Майор Лупилин замычал в ответ что-то, но я не разобрал.
Наверное, он хотел поблагодарить меня.
Даже если надежды Абрама Григорьевича на клинику напрасны, все равно это пусть и маленькая, но победа на историческом пути реставрации родственности.
Оказывается, в Израиле не только картошку в честь Михаила Сергеевича назвали, еще и денег ему на карман дали.
Картошка эта, говорят, на вид продолговатая, богатая протеином, а денег — целых тридцать пять тысяч долларов.

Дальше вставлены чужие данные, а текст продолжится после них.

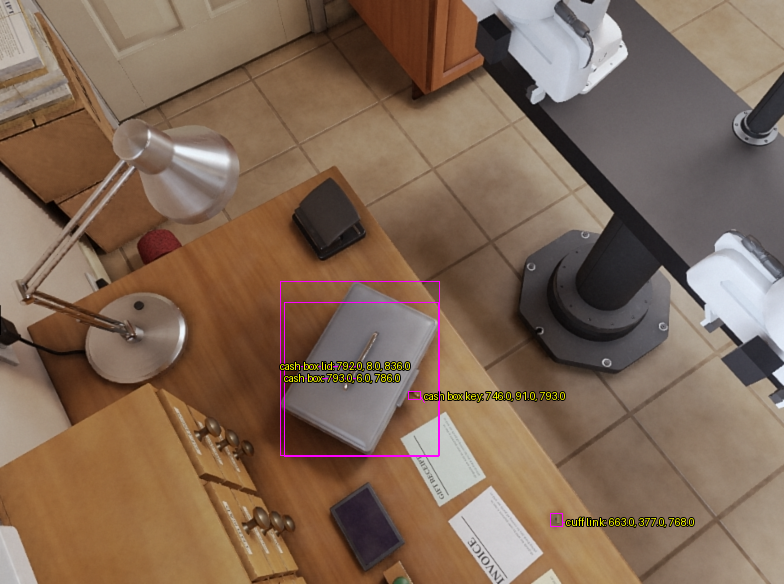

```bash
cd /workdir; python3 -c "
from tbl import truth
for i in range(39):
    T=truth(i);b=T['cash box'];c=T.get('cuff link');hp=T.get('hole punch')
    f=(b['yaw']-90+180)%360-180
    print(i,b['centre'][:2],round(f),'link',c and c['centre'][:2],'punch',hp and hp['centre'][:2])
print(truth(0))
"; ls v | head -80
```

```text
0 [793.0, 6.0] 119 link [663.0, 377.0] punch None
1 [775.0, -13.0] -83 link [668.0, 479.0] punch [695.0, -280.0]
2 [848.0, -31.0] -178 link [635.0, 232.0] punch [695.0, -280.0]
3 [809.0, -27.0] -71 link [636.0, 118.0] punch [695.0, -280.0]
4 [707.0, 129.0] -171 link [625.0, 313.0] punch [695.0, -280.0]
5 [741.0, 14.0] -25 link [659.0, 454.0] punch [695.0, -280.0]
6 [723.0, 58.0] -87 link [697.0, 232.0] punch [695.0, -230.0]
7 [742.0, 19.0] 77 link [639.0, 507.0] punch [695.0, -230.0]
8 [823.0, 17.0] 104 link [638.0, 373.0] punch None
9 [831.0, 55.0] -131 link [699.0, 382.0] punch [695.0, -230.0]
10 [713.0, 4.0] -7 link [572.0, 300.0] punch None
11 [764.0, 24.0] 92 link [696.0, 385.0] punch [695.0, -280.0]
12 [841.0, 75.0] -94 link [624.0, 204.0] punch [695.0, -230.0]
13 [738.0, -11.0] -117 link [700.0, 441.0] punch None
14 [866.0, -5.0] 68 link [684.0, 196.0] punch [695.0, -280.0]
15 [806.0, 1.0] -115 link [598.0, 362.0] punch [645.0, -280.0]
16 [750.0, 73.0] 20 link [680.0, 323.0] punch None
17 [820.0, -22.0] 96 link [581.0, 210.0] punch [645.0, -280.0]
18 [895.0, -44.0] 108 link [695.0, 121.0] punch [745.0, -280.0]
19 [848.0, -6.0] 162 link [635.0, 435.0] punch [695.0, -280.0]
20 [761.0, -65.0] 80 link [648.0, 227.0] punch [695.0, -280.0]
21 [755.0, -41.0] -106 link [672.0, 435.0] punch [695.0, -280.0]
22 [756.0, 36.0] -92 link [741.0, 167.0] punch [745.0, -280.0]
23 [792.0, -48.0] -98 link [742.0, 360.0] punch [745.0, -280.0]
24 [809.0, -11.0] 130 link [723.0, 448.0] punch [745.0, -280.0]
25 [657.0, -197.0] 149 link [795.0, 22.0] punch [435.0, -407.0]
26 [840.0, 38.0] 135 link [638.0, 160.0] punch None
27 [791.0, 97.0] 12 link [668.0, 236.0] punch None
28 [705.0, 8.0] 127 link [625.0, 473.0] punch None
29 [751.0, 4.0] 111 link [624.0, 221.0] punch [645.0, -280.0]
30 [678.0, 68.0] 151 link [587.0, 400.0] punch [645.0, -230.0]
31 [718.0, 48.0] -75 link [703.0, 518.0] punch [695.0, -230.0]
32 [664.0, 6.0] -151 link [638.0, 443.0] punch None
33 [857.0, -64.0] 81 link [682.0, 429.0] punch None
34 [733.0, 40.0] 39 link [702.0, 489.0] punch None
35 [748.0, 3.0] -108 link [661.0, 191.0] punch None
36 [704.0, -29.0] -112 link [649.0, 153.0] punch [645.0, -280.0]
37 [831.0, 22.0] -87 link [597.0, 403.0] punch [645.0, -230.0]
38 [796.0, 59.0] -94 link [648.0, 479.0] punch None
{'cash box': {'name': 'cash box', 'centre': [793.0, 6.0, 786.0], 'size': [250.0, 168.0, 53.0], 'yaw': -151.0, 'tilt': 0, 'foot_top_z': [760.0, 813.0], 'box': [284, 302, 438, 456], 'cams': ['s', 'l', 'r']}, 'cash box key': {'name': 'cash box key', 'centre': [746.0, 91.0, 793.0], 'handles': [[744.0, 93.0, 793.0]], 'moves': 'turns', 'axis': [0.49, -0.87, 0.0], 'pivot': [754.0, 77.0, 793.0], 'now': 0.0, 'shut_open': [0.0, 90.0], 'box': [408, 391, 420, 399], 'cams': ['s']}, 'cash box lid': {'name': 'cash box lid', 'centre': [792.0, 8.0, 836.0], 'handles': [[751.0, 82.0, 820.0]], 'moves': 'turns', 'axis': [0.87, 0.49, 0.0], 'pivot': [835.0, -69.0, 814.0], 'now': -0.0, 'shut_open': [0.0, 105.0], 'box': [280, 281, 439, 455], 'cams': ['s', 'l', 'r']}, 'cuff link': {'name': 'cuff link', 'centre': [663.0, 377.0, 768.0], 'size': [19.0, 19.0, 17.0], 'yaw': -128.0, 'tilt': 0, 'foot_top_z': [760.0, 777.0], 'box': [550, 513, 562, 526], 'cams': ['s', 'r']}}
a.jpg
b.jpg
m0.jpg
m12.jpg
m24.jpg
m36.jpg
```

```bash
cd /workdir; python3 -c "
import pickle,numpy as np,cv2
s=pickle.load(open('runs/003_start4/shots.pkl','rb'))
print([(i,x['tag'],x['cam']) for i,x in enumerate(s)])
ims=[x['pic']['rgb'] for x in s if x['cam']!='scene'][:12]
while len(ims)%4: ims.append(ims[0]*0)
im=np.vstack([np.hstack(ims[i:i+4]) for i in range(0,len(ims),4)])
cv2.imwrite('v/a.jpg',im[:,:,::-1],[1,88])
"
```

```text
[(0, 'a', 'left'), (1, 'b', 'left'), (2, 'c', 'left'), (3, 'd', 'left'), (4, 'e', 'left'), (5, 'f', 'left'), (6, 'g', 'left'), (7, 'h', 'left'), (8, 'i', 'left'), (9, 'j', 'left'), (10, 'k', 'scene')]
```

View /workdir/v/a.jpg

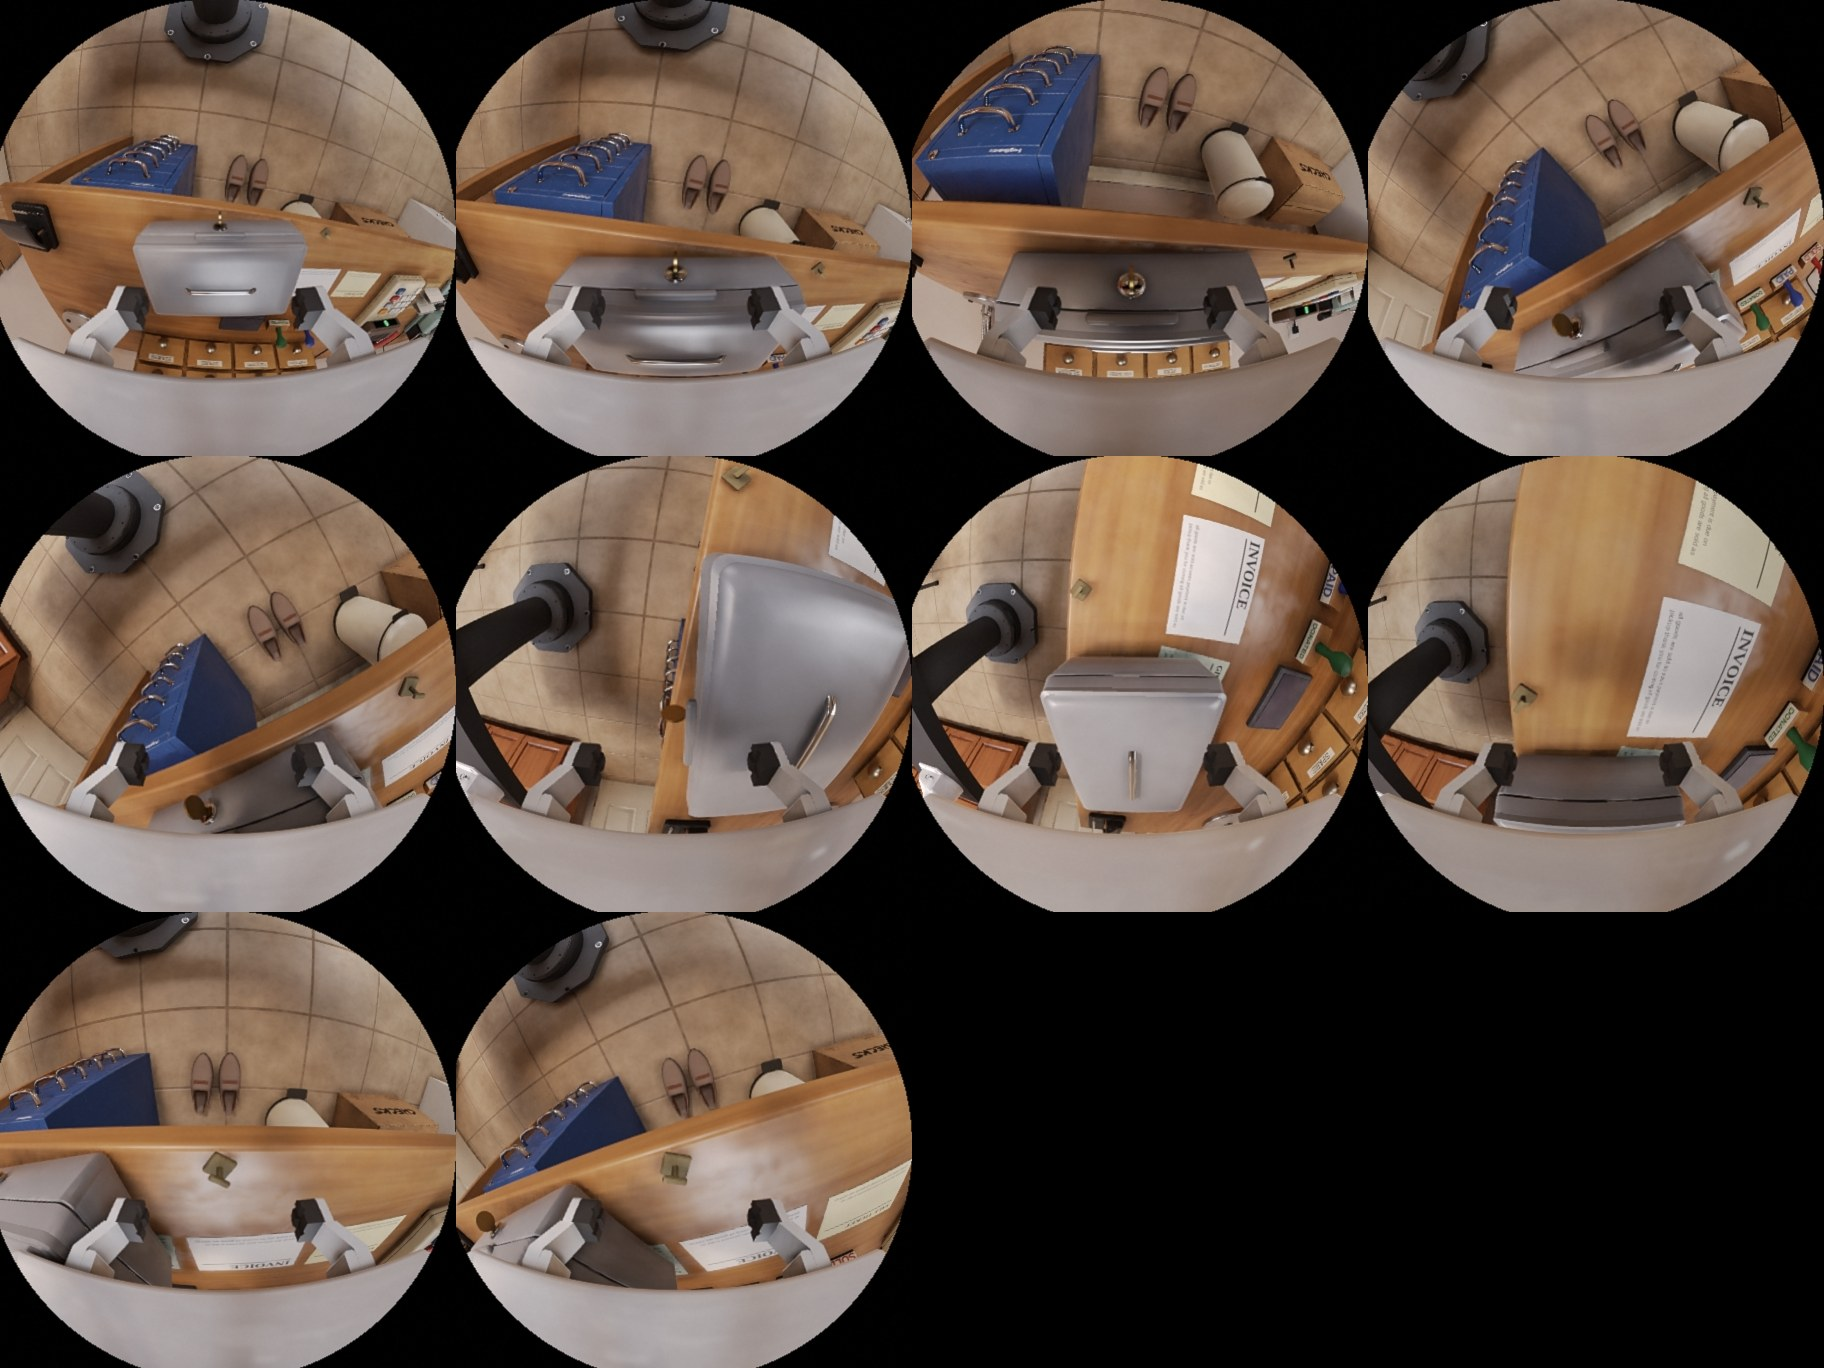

Давид Эдуардович Выжигайло-Никитин, правда, заметил по этому поводу, что не так уж и много евреи Горбачеву за развал СССР отвалили, но лично мне шуточки на эту тему представляются неуместными.
— Давид Эдуардович! — сказал я. — Неужели вы не помните, какой бережливый народ живет в Израиле. Ведь и Иуде, как мы знаем из Нового Завета, заплатили там за предательство всего тридцать сребреников. А Иуда самого Христа выдал.
Давид Эдуардович подумал и вынужден был признать, что сравнительно небольшая сумма денег свидетельствует не о каком-то неуважении евреев к Горбачеву, а только о бережливости и экономности их.
— А вы, Федор, неглупый человек! — сказал он.
Снова думал о рукописи Ш-С.
По-прежнему очень многое меня беспокоит в этой работе...
Даже если допустить, что все в этом исследовании правильно, нужно ли говорить об этом сейчас, когда наша страна вступает — это уже ясно всем! — во время «В».
Я с большим уважением отношусь к взглядам Ш-С., но сразу видно, что этот человек никогда не был занят на секретной масонской работе.
Давид Эдуардович рассказывал сегодня Екатерине Тихоновне о жизни в Грузии.
Оказывается, его приемный отец, Эдуард Амвросиевич Шеварднадзе очень любил Гамсахурдиа в тюрьму сажать.
— Как генерал Орлов депутата Векшина? — хихикнула Екатерина II Полякова.
— Хуже. — сказал Давид Эдуардович. — Шеварднадзе первый раз Гамсахурдиа посадил, ещё когда в тамошнем КГБ работал. Гамсахурдиа в стукачах у него бегал и в чем-то провинился, видать.
Из рассказа Давида Эдуардовича мне многое стало понятно в грузинских характерах.
Так и сидеть бы Гамсахурдиа в тюрьме, но Эдуарда Амвросиевича перебросили в Москву, чтобы помочь спасти от России цивилизованный мир.
И Гамсахурдиа, конечно, тотчас же воспользовался этим — сделался президентом Грузии. Этого Эдуард Амвросиевич никак стерпеть не мог. Он специально вернулся в Тбилиси, чтобы назад в тюрьму Гамсахурдиа посадить. Только, вот беда, не повезло Эдуарду Амвросиевичу, сбежал уже Гамсахурдиа.
— Такой ведь — вай-вай! — нэхарошый человек, — по-грузински сказал Давид Эдуардович, завершая свой рассказ. — Савсэм не хочет в тюрьма сыдэть.
— А тоже ведь — грузин.— осуждающе сказала Екатерина II Полякова и поджала свои пухленькие, с симпатичными черными усиками губки.